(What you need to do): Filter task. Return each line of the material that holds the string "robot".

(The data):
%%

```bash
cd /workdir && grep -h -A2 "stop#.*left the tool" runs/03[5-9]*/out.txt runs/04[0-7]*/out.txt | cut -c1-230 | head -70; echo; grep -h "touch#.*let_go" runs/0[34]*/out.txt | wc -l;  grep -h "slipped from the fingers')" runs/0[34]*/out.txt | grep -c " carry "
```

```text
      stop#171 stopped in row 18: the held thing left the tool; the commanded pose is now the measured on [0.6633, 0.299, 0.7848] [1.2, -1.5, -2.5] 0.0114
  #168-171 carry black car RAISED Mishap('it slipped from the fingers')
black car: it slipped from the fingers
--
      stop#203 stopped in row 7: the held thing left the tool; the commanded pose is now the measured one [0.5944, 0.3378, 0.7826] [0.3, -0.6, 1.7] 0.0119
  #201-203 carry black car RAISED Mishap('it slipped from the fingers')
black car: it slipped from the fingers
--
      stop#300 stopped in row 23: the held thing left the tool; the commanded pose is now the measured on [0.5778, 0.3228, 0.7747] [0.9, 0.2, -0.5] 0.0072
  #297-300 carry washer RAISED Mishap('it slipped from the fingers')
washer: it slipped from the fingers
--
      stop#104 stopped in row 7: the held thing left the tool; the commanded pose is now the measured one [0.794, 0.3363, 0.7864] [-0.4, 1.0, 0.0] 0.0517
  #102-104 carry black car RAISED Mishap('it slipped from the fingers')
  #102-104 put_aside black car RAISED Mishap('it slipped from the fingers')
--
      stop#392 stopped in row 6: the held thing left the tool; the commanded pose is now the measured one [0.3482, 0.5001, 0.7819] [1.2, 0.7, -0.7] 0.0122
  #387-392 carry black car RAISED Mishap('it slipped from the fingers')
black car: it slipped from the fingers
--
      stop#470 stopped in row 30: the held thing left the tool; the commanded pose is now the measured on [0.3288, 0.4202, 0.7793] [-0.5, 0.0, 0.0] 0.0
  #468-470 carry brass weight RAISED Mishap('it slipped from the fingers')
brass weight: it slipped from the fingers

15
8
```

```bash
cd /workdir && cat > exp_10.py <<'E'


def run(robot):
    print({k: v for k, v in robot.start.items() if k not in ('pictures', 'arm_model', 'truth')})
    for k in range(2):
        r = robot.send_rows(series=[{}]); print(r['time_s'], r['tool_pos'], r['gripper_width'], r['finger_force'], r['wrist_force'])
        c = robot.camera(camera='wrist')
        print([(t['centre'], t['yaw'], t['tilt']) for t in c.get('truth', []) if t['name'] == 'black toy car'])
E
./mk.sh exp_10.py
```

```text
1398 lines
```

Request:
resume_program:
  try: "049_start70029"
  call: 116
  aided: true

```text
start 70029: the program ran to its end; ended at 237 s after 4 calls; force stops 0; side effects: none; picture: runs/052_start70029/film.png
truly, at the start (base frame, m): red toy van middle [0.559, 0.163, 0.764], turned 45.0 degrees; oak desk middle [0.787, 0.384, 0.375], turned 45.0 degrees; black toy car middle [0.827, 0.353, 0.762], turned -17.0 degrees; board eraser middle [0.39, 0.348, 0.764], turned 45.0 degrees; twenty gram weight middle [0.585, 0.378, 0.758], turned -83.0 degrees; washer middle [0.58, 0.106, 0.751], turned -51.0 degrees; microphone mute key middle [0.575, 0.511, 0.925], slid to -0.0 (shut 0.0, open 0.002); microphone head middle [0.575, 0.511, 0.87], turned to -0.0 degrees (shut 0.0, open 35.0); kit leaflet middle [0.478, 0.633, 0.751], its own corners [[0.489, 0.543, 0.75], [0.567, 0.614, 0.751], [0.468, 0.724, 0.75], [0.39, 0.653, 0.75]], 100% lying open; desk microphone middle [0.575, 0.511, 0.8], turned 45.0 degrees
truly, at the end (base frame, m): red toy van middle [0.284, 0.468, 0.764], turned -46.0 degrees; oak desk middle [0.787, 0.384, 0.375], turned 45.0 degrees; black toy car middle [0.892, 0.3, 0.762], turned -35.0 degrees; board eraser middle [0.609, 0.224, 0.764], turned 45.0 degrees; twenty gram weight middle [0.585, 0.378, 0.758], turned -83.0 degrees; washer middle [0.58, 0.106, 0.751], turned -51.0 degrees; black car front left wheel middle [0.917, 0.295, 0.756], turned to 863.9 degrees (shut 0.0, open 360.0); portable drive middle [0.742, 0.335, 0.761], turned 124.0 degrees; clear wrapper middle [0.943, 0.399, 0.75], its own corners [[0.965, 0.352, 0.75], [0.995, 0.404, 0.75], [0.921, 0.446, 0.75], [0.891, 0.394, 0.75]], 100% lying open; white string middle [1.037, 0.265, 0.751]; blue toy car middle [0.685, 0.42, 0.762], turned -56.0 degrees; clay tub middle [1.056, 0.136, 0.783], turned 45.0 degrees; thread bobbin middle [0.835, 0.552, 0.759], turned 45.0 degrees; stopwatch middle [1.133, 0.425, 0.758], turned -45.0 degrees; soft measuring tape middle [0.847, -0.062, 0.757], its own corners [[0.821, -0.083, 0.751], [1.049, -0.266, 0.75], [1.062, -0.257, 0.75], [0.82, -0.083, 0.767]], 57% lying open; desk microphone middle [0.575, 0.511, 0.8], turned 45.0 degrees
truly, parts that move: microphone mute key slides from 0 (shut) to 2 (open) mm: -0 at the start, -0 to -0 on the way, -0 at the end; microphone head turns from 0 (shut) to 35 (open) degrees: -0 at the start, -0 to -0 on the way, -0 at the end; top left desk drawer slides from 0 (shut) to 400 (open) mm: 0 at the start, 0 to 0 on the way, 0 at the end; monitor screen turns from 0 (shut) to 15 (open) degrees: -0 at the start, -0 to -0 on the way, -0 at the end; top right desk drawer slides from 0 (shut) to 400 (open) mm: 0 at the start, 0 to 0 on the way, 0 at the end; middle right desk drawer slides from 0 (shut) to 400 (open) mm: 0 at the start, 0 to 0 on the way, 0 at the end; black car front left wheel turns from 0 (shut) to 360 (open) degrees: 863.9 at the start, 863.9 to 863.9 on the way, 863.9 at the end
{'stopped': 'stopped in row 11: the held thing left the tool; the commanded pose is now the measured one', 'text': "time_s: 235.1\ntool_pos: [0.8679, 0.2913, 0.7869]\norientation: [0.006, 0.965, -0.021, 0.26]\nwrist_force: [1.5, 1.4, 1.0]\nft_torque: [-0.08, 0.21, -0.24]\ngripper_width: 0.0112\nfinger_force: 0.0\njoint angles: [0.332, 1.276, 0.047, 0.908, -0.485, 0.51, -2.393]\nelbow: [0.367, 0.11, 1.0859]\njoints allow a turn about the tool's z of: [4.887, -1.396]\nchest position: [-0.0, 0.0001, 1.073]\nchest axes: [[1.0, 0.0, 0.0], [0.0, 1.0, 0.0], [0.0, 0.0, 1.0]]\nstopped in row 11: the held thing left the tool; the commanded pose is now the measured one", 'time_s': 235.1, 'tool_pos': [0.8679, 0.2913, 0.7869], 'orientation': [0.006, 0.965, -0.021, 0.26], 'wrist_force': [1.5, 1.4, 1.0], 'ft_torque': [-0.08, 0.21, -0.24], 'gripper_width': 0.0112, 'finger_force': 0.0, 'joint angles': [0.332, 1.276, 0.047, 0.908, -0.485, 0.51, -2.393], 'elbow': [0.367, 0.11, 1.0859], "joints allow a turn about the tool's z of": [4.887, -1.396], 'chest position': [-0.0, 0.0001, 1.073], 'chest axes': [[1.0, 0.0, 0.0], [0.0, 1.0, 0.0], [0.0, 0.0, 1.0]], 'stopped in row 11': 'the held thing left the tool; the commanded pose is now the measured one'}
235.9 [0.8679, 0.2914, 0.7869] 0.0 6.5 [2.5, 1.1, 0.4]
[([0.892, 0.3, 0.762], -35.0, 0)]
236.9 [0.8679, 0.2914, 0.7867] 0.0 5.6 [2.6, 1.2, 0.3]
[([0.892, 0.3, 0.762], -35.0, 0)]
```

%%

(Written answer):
def run(robot):
    print({k: v for k, v in robot.start.items() if k not in ('pictures', 'arm_model', 'truth')})
        r = robot.send_rows(series=[{}]); print(r['time_s'], r['tool_pos'], r['gripper_width'], r['finger_force'], r['wrist_force'])
        c = robot.camera(camera='wrist')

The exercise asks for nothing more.